Mboweni warned the country was facing the toughest hour. “In a football match this would be described as injury time,” he said. “There is no time left. Ours is to wait and see.”

Yet behind the calmness Mboweni managed to give the country the news it dreaded to hear: the country’s balance sheet was on a slippery trajectory.

He said the revised fiscal framework puts South Africa on a course to stabilise the ratio of debt-GDP at around 95 percent within the next five years; the stock of gross debt would rise from roughly R4 trillion this year to R5.5 trillion in 2023/24 and the medium-term fiscal strategy narrows the main budget primary deficit from an expected R266 billion in 2021/22 to R84bn.

He said economic growth was now forecast at 3.3 percent for next year, 1.7 percent in 2022 and 1.5 percent in 2023.

But, he said there was no need for despair.

“We cannot allow our recent fiscal weakness and the pandemic to turn into a sovereign debt crisis,” he told Parliament.

“Our job is not to tremble in fear at the storm blast, neither at plagues nor at the wide-open mouth of the hippopotamus. Armed with a strong sense of direction, steadfastness, resolution and determination, we face these perils head-on. Our compass points towards fiscal sustainability and we must all face the same way.”

For some reasons, Mboweni still believes there is time left if the government and his colleagues in the Cabinet do the right thing to reset the economy.

However, he is mindful that the country has run out of time, the patience of the people is running thin and business is struggling.

His warning was stark: South Africa could go the Argentina route of a debt trap if it fails to put the right things in place.

This is the tough choice for South Africa. It cannot afford the Argentina route, but the signs are all there.

Mboweni continued to throw in some punctuations and send a message of hope that despite the looming crisis there is hope at the end of the long dark road.

The minister first started his speech on a positive note reminding the country that Mandela had pulled the country from another worse crisis in 1994 and a few years down the line the economy started to thrive.

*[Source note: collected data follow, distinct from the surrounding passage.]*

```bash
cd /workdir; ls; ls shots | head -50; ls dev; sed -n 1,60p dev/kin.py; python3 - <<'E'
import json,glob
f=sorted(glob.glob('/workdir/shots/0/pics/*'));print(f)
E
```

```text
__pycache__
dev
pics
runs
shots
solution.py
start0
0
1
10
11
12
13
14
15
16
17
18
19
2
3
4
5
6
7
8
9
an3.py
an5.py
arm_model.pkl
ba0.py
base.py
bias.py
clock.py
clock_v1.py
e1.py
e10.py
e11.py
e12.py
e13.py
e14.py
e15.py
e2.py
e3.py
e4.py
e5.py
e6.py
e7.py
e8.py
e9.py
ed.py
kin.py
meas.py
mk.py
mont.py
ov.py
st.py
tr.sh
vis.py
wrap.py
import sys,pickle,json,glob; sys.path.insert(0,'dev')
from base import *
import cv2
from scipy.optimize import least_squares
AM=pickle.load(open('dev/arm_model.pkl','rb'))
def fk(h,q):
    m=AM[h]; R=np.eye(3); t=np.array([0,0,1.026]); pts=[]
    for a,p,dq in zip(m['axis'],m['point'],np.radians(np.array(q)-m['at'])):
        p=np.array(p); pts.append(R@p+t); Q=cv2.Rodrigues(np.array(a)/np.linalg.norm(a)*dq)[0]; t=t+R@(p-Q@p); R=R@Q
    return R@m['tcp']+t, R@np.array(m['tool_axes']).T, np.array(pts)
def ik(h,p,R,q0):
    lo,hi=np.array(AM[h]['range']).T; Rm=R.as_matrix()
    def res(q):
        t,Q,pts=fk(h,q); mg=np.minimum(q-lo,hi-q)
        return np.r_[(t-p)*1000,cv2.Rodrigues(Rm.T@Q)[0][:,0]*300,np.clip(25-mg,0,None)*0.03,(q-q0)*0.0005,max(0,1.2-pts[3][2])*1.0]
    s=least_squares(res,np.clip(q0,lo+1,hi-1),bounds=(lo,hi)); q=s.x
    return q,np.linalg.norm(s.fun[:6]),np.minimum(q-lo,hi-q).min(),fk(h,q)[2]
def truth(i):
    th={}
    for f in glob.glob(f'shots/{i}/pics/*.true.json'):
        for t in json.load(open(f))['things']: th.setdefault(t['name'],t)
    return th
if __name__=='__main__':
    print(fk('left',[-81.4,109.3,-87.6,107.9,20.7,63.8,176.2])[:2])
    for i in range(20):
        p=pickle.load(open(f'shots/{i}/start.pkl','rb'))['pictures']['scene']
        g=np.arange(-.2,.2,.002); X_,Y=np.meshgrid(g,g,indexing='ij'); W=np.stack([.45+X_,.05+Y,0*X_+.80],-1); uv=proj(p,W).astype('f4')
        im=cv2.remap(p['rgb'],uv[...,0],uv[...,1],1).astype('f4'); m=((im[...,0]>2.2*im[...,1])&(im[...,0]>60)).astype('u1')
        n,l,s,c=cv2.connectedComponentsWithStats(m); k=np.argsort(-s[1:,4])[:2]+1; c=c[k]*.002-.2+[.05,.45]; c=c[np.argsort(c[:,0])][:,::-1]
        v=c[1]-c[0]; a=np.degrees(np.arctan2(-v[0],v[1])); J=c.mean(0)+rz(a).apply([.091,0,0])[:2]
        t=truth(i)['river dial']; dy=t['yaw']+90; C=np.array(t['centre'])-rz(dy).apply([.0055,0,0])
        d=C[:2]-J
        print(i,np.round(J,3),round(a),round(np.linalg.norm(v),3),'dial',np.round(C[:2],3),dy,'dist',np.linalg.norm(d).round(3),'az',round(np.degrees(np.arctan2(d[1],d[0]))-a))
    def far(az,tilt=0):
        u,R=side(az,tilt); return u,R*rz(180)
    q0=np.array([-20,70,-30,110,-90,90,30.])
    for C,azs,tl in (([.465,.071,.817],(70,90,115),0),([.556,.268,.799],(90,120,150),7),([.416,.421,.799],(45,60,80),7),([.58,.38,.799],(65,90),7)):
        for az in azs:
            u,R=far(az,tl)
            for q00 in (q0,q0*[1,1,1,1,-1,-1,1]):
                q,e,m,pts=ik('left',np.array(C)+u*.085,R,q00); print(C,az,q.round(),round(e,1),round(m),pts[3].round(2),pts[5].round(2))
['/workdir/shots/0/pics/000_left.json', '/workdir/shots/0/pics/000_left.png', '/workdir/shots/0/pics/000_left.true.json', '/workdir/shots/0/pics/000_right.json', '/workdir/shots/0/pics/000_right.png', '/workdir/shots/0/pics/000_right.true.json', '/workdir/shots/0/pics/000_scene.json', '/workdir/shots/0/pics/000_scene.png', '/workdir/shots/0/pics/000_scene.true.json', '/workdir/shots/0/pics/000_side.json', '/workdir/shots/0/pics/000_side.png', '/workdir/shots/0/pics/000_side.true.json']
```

“When the government took over power 26 years,” he said, “there was no money in the kitty; it was left to the will of the political leadership of Mandela to get the country out of trouble.”

Mboweni maintained this was a battle to be fought and it needed to be won. Mboweni kept his composure delivering the toughest Medium Term Budget Policy Statement in his two years in charge of the National Treasury, with projections that paint a gloomy picture for the economy. He may have said a lot yesterday but the facts are in the detail with the government following up.

Mboweni is firm that the government needs to get its priority right.

As he delivered his speech Mboweni needed a lot of support from his colleagues in the ruling party benches and other political parties. MPs had interjected at one or two occasions, in a round of applause when he made remarks that were in full support of members of the House. It was on these occasions that Mboweni reiterated the need to stick to fiscal consolidation.

In emphasising his point on key decisions including freezing the salaries of public servants and reducing salaries for politicians, he read the line twice to ensure fellow MPs understood.

It was on these occasions that Mboweni said they would require support for other MPs to ensure debt stabilisation.

“There cannot be any slippage on the fiscus there is no room for slippage.”

Mboweni insisted he will not walk this road alone as it requires the public support. The next few weeks and months will be hard and long, but there is a glimmer of hope at the end of the tunnel if the right things are done, said Mboweni.

This will be a difficult hour and moment, but it will not take a miracle to get the country out of the financial crisis. Mboweni warned that this is not the time to cower, but to focus on building a foundation that would cement a positive outlook in the next two years.

He said Covid-19 had not yet been defeated and the war was not over.

Mboweni has sounded the alarm bells and he urged the nation to rally behind the state.